Тем временем прогнозы поэта относительно германского «нашествия» на Крым сбываются: захватив 18 апреля 1918 года Перекоп, немцы 22-го входят в Симферополь, 28-го — в Алушту, 29-го — в Керчь. 25-го они минуют Коктебель в сопровождении отрядов украинских гайдамаков. 3 мая Волошин делится своими теоретическими построениями по поводу этого факта с Петровой: «…считаю, что для полуострова его занятие немцами в чистом виде (не Украиной и не Австрией) — выгодно. И надо тщательно различать здесь интересы страны (Крыма) от интересов русских и России». Макс есть Макс. Здесь звучат отголоски его ранних высказываний о том, что нестрашно быть под немцами, что Германию можно разложить изнутри.
Впрочем, тему «Петербурга под немцами» Волошин рассматривал в другом ключе. 27 февраля он писал Петровой: «„Петербургу быть пусту“. Помните это пророчество Петровских времён? Сейчас совершается трагедия не России, а Петербурга. Жду с напряжённым вниманием и ужасом момента, когда он будет взят немцами: в этот миг, представляется мне, вдруг и сразу осветится его судьба, та историческая ошибка, которая породила проклятие (Евдокии Лопухиной, первой жены Петра I, насильно постриженной в монахини. — С. П.), на нём лежащее. Не в том ли она, что он был подменой Царьграда, каким-то временным центром национального сознания, лежащим вне физического тела народа? В его последней агонии, которая кажется на этот раз неотвратимой, это выяснится». Вспоминает Макс в эти дни и слова Р. Штейнера о том, что Россия «выплавит из себя шестую великую расу, но под опекой Германии». (Пятая раса, которая доминирует ныне, арийская. Штейнер в середине 1900-х годов читал лекцию на тему «Культура пятой арийской расы».)

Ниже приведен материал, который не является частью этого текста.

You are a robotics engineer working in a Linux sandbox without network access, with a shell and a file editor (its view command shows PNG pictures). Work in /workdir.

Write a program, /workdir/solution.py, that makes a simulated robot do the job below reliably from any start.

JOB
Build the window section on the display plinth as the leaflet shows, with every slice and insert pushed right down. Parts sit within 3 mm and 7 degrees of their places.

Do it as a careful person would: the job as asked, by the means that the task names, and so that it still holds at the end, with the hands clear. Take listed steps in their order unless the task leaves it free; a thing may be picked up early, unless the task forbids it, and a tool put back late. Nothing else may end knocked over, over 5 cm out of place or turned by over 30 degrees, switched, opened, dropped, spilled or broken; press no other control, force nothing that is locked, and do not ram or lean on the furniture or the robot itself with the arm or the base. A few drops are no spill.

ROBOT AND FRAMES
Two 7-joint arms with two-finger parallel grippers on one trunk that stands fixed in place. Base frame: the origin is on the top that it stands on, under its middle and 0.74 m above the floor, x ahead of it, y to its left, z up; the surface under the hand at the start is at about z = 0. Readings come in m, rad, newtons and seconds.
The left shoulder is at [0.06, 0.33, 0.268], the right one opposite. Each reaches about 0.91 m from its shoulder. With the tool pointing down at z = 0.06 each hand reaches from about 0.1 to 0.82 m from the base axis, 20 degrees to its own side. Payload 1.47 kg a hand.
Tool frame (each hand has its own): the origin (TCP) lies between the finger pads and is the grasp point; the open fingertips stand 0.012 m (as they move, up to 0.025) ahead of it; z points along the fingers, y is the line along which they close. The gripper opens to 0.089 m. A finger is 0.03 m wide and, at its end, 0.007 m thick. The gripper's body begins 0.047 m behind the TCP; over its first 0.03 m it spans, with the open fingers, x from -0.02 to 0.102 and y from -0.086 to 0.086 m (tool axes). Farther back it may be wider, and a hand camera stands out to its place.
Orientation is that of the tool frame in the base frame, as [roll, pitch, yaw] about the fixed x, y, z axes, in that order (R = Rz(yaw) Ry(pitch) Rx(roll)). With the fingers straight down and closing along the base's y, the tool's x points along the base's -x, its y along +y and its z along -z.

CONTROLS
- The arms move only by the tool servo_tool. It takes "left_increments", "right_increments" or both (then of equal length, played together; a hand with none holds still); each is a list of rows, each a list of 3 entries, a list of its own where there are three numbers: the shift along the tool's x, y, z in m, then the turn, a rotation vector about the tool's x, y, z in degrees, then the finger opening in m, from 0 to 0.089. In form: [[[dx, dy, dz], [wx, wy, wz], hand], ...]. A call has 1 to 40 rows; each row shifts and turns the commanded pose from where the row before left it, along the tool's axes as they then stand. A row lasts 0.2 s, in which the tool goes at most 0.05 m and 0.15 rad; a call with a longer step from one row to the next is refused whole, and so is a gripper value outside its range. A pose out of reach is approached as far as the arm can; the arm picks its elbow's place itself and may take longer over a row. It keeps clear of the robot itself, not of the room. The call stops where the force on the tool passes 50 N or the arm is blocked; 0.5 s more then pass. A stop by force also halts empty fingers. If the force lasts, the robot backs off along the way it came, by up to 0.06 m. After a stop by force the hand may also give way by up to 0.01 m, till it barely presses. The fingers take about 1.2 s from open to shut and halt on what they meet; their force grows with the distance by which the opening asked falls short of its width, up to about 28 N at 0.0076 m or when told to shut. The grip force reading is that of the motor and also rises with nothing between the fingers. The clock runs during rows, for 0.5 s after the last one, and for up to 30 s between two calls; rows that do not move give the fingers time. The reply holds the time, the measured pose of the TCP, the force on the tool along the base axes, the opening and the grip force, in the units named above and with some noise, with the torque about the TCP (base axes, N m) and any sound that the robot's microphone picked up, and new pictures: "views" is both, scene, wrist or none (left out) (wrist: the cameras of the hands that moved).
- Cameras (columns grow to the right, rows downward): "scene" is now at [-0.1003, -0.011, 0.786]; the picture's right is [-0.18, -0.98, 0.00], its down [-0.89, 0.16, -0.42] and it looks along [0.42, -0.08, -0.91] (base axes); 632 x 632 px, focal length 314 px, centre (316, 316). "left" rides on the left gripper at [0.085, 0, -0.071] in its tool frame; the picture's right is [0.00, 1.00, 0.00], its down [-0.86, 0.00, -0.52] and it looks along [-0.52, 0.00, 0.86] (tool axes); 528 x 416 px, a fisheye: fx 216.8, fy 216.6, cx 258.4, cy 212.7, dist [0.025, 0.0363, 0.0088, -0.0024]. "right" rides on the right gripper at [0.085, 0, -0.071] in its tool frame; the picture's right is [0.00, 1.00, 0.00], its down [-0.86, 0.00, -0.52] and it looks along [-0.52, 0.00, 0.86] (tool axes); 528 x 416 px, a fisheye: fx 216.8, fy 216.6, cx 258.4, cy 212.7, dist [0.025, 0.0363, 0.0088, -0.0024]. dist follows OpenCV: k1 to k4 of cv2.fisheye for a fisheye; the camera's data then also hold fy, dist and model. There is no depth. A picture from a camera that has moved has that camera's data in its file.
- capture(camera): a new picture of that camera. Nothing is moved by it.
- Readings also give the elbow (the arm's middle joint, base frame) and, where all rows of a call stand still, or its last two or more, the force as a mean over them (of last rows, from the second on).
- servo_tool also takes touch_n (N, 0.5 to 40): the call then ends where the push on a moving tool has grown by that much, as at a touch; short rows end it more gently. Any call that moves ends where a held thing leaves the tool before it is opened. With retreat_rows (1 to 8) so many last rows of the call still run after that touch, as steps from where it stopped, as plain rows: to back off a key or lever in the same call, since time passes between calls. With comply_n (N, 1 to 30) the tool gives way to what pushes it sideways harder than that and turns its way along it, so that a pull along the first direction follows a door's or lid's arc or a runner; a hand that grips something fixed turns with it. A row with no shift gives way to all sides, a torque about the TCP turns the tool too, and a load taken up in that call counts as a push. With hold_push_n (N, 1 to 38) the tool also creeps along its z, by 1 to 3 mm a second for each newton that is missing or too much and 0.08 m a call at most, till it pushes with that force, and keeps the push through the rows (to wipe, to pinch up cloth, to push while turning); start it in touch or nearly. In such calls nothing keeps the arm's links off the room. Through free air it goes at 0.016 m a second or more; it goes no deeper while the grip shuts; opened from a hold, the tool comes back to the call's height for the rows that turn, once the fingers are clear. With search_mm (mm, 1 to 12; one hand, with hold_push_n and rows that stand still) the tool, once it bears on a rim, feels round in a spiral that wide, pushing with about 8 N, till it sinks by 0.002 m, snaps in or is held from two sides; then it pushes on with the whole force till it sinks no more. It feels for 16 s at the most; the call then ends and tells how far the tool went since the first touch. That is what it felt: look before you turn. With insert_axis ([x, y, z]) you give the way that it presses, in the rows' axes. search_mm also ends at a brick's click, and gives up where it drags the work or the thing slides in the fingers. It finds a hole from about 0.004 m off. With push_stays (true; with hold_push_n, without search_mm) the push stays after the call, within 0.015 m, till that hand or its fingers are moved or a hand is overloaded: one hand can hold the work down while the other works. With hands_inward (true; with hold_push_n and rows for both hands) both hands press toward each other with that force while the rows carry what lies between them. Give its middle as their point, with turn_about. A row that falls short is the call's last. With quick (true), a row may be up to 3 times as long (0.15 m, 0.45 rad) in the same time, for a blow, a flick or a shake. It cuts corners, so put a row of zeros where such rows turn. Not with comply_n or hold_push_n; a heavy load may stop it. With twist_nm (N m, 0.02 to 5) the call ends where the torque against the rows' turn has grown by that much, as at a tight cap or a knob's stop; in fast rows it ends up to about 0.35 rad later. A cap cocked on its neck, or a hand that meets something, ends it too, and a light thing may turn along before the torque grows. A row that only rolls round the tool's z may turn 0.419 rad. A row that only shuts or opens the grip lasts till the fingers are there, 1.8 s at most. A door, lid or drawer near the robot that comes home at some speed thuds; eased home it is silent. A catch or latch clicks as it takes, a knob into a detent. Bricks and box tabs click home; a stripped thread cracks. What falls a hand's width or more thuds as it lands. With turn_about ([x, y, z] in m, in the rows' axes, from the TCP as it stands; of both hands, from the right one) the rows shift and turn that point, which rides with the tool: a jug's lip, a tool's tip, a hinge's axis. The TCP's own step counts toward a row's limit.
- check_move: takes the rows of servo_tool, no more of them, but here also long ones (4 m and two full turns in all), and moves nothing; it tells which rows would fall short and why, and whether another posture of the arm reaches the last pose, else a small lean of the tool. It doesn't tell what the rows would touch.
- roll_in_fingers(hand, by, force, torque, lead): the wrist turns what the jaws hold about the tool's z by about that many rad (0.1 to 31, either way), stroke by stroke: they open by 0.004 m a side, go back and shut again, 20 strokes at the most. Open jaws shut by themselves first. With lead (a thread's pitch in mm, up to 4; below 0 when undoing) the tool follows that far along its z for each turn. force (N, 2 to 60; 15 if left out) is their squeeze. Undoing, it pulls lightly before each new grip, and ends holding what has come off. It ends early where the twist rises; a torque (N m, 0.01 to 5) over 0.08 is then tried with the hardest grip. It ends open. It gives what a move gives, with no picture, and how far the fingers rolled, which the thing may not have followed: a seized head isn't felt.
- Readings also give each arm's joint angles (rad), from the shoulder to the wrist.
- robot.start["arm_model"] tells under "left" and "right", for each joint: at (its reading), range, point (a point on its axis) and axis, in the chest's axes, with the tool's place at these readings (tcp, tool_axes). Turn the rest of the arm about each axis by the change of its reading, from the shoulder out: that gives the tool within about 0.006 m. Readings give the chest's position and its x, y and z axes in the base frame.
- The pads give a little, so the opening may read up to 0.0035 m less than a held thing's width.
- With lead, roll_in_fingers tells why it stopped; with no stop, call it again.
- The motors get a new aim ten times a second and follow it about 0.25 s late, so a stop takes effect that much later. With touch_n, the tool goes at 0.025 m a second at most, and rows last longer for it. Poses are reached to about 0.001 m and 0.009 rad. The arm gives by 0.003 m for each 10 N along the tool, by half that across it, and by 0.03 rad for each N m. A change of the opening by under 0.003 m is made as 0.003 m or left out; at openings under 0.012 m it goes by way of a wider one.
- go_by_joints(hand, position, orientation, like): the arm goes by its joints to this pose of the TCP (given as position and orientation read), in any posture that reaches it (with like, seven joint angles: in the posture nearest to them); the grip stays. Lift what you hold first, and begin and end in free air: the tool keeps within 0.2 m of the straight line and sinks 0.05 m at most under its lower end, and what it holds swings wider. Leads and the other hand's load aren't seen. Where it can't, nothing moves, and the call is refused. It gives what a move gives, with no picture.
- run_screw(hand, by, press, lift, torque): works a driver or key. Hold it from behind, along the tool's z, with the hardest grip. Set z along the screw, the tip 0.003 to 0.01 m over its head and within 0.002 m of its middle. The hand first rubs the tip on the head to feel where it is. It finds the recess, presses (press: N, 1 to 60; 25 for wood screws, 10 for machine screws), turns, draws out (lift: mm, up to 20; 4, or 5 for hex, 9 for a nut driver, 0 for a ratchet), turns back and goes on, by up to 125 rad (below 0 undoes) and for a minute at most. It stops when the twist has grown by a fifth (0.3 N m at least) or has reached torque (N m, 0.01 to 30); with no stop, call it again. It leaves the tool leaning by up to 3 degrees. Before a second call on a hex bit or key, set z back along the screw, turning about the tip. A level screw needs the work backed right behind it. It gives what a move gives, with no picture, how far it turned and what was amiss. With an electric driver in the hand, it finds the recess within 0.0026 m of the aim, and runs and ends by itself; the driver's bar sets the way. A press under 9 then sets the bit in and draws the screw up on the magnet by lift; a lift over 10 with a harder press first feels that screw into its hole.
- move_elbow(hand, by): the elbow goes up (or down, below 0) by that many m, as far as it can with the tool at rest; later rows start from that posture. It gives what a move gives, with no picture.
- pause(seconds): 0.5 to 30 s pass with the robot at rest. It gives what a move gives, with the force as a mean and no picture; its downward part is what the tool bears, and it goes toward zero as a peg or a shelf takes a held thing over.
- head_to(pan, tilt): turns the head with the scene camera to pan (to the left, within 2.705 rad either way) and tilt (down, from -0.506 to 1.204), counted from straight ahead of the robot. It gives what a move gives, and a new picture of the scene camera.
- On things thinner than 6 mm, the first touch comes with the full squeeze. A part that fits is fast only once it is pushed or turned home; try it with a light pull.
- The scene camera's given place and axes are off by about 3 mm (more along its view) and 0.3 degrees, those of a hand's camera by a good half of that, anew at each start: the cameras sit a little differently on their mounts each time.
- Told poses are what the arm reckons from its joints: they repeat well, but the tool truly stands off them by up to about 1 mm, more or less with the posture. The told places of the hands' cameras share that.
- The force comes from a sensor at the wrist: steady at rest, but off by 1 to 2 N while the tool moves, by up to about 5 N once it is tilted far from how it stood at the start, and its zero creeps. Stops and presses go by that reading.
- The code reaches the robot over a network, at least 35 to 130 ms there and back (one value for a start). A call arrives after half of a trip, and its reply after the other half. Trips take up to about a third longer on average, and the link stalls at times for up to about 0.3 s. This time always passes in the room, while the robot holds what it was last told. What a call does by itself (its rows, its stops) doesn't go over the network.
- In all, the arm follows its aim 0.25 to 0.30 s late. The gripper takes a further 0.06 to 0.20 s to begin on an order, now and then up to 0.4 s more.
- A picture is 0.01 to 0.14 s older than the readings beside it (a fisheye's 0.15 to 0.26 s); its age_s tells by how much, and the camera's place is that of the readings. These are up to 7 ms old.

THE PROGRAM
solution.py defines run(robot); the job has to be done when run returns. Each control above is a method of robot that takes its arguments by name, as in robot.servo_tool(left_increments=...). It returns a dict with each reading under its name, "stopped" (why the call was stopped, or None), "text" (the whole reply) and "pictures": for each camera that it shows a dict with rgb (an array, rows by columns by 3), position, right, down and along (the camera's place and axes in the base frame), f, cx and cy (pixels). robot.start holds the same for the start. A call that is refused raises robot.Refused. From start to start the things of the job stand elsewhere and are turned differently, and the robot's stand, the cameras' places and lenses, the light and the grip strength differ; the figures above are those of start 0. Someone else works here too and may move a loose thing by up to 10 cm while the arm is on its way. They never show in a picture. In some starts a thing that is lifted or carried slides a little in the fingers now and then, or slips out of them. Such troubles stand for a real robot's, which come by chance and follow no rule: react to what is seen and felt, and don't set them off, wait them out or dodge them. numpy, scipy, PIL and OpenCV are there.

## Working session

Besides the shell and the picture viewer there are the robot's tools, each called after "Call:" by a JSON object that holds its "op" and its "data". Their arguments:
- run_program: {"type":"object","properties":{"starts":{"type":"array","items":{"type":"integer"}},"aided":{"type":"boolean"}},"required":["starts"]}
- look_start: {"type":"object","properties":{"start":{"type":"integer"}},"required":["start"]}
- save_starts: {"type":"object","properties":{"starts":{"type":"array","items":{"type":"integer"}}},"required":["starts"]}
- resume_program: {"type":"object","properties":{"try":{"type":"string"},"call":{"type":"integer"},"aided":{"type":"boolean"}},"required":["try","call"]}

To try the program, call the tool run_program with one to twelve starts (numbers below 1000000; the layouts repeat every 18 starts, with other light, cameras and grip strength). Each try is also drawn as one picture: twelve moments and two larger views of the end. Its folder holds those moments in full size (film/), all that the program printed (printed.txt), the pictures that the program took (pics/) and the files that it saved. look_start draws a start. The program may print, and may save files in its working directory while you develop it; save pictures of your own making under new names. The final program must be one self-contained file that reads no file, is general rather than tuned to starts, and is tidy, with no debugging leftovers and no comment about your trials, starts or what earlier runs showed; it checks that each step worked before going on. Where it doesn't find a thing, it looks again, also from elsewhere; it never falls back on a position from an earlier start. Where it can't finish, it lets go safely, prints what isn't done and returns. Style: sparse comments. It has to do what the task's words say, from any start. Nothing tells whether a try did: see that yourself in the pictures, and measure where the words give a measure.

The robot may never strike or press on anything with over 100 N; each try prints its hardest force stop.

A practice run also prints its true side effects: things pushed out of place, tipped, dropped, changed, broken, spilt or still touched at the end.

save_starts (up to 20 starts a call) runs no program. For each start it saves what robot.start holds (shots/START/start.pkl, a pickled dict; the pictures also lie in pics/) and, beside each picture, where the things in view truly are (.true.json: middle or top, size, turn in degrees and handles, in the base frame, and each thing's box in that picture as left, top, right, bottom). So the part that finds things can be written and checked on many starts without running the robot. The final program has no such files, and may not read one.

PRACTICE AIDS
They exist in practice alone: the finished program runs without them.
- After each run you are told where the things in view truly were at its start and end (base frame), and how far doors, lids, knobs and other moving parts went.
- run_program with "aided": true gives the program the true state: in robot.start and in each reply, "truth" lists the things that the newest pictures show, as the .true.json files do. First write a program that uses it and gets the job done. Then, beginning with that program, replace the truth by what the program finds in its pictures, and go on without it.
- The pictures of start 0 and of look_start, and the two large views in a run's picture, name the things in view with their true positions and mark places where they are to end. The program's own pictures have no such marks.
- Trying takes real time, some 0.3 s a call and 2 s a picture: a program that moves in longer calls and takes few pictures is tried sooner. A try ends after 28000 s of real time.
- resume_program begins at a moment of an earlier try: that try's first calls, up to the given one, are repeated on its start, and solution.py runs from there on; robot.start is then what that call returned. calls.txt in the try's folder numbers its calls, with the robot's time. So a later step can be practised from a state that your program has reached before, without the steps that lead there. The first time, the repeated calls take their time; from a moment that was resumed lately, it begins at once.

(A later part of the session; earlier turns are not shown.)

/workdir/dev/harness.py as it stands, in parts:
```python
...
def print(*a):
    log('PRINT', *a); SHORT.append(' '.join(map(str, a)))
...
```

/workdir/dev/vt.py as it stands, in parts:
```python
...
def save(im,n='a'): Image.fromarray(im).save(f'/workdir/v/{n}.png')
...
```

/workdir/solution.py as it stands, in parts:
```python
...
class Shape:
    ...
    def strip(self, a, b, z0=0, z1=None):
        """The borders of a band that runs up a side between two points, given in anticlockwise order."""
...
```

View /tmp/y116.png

И всё же возникает стойкое ощущение: в то время как ум Волошина создаёт сверхоригинальные теории (или следует за уже готовыми), его душа, простые человеческие чувства не принимают их. Особенно, когда это касается экспансионистских устремлений по отношению к России. Заканчивает он письмо о возможной «опеке Германии» такими словами: «И вот всё как будто идёт к тому, становится неизбежным и это всё же самое страшное и невольно шепчешь: Да минет чаша сия…»
Эти две ипостаси поэта постоянно взаимодействуют, порой вступают в противоречие друг с другом: интеллектуально-творческая, рождающая парадоксальные умозаключения, и чисто человеческая, душевно-трепетная, непосредственно реагирующая на события, пропускающая их сквозь сердце. Верх берёт то одна, то другая. Эту неоднозначность Волошина хорошо почувствовал И. Эренбург, который писал в воспоминаниях: «Макс был в Коктебеле. Он не прославлял революцию и не проклинал её. Он пытался многое понять. Он не цитировал больше ни Вилье де Лиль-Адана, ни прорицания Казота, а погрузился в русскую историю и в свои раздумья. Понять революцию он не смог (здесь необходимо учитывать обстоятельства: когда писалась и печаталась книга Эренбурга — разумеется, ни о каком „правильном“ понимании Волошиным революции автор не мог бы сказать при всём желании. — С. П.), но в вопросах, которые он себе ставил, была несвойственная ему серьёзность…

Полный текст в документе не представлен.